FARMING LAW
FARMING LAW
Succession Planning
Firstly, consult your solicitor for advice on transferring your farm ownership to family members. It is much too important to think you can do it yourself. The process involves legal, financial, tax and personal considerations, all of which have to be done in a prescribed way to manage it successfully. Do it incorrectly and you may incur tax liabilities.
Transferring the Farm to a Family Member
Decide on whom the farm is to be transferred to. Take advice on which method of transfer suits best including tax implications. The transfer can be made by gift, selling, or forming a partnership.
Partnership Option
A benefit to this option is that it need not be confined to family members. So, it can include non-family members. Essentially, a partnership is defined as an agreement between two or more people. Here the non-family members can be other farmers or businesspeople where resources are shared, and they contribute to the farm.

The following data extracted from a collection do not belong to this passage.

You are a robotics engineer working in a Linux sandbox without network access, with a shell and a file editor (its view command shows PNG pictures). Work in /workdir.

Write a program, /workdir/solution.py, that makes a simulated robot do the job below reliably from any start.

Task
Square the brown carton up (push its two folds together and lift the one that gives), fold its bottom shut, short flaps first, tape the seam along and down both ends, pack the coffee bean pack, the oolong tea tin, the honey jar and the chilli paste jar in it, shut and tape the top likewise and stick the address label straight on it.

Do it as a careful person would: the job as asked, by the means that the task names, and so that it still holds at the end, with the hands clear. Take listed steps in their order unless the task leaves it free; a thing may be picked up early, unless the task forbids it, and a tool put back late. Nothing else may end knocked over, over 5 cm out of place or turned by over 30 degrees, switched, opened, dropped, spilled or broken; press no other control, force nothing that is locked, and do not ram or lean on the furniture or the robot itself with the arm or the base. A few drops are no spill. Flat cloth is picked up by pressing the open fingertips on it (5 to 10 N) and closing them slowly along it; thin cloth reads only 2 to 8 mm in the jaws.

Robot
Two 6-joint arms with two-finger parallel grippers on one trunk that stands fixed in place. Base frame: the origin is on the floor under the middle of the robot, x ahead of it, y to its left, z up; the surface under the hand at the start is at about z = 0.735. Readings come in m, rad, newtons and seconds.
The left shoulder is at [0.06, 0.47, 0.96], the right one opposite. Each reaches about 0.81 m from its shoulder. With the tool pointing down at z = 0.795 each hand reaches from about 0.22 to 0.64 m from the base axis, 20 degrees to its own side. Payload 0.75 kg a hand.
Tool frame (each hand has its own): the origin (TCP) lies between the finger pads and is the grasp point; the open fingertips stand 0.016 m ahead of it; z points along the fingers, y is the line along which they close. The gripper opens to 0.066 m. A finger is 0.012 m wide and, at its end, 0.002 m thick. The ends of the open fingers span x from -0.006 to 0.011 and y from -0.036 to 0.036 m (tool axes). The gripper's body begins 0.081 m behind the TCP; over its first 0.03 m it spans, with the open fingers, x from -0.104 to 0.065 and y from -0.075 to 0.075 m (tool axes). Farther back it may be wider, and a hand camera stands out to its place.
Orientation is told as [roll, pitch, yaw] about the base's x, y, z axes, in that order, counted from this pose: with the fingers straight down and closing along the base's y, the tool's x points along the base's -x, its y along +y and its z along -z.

Under the partnership agreement, lands and assets are licensed to the partnership, not transferred. This arrangement allows farmers to participate in support schemes and maintain a cohesive management structure of the farm.
There are certain criteria for a farm partnership which your solicitor can go through with you if you opt for this.
Key Matters to take into Consideration when transferring the Farm to a Family Member
· Does the transferee have the necessary skills, experience, knowledge and is motivated to run the farm business?
· Consider the other family members in order to avoid challenges or disputes arising. In particular, make sure the provisions in your will as to which of your children may inherit the farm are fair and reasonable and unlikely to cause a dispute.
· Itemise all the items that are being transferred.
As mentioned at the outset, consult your solicitor before embarking on any option in transferring your farm to a family member.